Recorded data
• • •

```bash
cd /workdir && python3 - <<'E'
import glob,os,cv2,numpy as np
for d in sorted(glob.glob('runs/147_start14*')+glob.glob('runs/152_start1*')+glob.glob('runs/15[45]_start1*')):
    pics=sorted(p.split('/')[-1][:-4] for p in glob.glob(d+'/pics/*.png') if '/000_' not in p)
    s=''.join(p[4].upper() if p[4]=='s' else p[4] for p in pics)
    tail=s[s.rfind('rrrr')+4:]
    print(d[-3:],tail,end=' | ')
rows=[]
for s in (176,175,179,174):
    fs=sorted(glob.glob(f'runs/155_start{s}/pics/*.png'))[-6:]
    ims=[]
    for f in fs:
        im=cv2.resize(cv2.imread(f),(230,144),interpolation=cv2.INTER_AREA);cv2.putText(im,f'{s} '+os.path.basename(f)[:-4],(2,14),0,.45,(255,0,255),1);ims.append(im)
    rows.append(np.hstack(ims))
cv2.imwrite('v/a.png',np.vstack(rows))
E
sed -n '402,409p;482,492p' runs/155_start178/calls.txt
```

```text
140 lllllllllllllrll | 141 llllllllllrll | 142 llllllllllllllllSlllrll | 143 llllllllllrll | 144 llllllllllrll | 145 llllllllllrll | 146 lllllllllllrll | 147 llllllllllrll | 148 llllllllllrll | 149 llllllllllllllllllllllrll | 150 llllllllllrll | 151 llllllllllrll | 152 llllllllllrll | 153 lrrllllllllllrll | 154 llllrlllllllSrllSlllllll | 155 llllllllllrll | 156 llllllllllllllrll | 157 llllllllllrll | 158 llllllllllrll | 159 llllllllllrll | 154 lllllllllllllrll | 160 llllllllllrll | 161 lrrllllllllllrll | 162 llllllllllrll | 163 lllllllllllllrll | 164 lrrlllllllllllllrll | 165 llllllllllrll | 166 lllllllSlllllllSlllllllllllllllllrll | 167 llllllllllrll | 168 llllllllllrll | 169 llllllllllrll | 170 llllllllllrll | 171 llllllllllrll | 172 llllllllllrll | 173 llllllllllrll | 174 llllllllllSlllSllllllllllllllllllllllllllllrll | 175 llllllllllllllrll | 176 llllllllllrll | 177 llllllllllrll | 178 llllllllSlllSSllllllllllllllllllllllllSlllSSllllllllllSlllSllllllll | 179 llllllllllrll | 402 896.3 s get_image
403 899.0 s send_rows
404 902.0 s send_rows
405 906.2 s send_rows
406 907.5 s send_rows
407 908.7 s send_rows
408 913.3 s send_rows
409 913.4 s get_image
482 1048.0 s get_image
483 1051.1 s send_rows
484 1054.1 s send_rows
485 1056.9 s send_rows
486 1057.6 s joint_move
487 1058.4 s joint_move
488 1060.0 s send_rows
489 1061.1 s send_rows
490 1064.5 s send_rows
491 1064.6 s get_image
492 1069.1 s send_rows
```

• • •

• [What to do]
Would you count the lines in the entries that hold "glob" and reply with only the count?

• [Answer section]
4